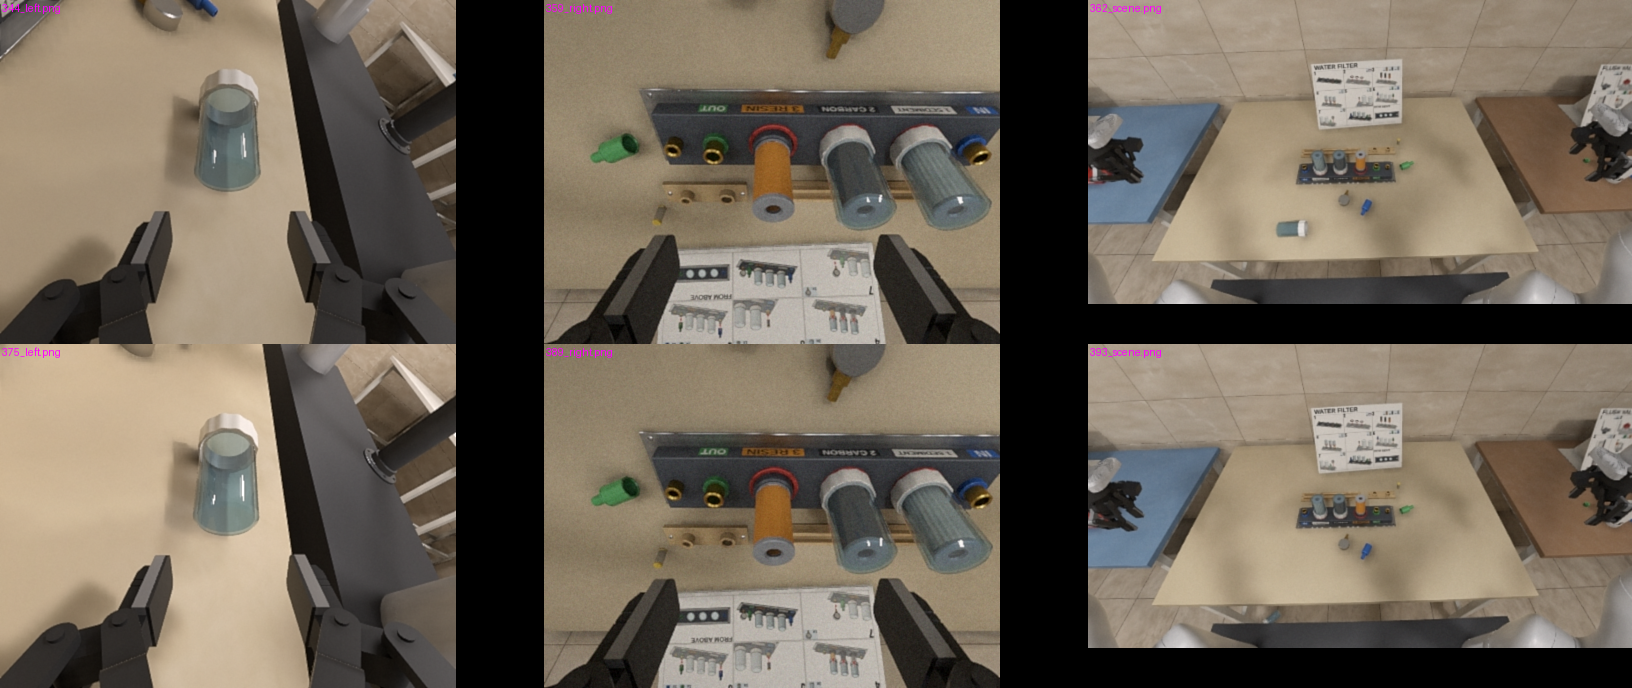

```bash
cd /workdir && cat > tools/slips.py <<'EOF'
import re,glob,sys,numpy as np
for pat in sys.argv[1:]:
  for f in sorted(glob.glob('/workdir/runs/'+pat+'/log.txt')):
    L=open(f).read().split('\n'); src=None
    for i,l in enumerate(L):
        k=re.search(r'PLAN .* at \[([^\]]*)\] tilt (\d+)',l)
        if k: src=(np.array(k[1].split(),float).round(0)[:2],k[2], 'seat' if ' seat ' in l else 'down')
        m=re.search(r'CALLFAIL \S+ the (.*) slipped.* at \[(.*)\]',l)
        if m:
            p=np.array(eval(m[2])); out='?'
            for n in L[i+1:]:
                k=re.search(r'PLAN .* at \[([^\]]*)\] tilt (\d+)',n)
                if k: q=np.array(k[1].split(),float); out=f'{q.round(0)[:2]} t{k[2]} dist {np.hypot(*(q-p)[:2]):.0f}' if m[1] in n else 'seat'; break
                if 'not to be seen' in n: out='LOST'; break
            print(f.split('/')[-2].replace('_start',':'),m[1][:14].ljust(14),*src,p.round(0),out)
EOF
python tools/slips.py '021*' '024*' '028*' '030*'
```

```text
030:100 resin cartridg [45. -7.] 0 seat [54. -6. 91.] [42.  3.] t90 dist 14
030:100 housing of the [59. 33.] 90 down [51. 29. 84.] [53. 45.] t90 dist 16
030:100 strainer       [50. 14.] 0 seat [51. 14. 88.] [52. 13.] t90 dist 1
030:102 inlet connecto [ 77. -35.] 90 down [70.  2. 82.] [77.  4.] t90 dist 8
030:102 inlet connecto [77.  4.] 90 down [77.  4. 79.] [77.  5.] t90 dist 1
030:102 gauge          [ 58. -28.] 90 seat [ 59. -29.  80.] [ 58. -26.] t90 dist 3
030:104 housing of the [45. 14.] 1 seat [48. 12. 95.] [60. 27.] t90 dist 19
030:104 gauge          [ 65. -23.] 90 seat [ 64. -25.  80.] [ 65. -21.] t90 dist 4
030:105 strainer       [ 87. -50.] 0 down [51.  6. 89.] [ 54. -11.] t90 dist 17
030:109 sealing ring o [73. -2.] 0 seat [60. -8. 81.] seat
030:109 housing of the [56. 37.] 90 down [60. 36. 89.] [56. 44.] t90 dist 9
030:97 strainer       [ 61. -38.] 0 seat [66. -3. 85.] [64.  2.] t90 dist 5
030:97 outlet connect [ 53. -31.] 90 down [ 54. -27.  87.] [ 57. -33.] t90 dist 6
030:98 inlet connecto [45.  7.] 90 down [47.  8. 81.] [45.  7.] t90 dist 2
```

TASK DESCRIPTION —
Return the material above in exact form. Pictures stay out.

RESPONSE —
```bash
cd /workdir && cat > tools/slips.py <<'EOF'
import re,glob,sys,numpy as np
for pat in sys.argv[1:]:
  for f in sorted(glob.glob('/workdir/runs/'+pat+'/log.txt')):
    L=open(f).read().split('\n'); src=None
    for i,l in enumerate(L):
        k=re.search(r'PLAN .* at \[([^\]]*)\] tilt (\d+)',l)
        if k: src=(np.array(k[1].split(),float).round(0)[:2],k[2], 'seat' if ' seat ' in l else 'down')
        m=re.search(r'CALLFAIL \S+ the (.*) slipped.* at \[(.*)\]',l)
        if m:
            p=np.array(eval(m[2])); out='?'
            for n in L[i+1:]:
                k=re.search(r'PLAN .* at \[([^\]]*)\] tilt (\d+)',n)
                if k: q=np.array(k[1].split(),float); out=f'{q.round(0)[:2]} t{k[2]} dist {np.hypot(*(q-p)[:2]):.0f}' if m[1] in n else 'seat'; break
                if 'not to be seen' in n: out='LOST'; break
            print(f.split('/')[-2].replace('_start',':'),m[1][:14].ljust(14),*src,p.round(0),out)
EOF
python tools/slips.py '021*' '024*' '028*' '030*'
```

```text
030:100 resin cartridg [45. -7.] 0 seat [54. -6. 91.] [42.  3.] t90 dist 14
030:100 housing of the [59. 33.] 90 down [51. 29. 84.] [53. 45.] t90 dist 16
030:100 strainer       [50. 14.] 0 seat [51. 14. 88.] [52. 13.] t90 dist 1
030:102 inlet connecto [ 77. -35.] 90 down [70.  2. 82.] [77.  4.] t90 dist 8
030:102 inlet connecto [77.  4.] 90 down [77.  4. 79.] [77.  5.] t90 dist 1
030:102 gauge          [ 58. -28.] 90 seat [ 59. -29.  80.] [ 58. -26.] t90 dist 3
030:104 housing of the [45. 14.] 1 seat [48. 12. 95.] [60. 27.] t90 dist 19
030:104 gauge          [ 65. -23.] 90 seat [ 64. -25.  80.] [ 65. -21.] t90 dist 4
030:105 strainer       [ 87. -50.] 0 down [51.  6. 89.] [ 54. -11.] t90 dist 17
030:109 sealing ring o [73. -2.] 0 seat [60. -8. 81.] seat
030:109 housing of the [56. 37.] 90 down [60. 36. 89.] [56. 44.] t90 dist 9
030:97 strainer       [ 61. -38.] 0 seat [66. -3. 85.] [64.  2.] t90 dist 5
030:97 outlet connect [ 53. -31.] 90 down [ 54. -27.  87.] [ 57. -33.] t90 dist 6
030:98 inlet connecto [45.  7.] 90 down [47.  8. 81.] [45.  7.] t90 dist 2
```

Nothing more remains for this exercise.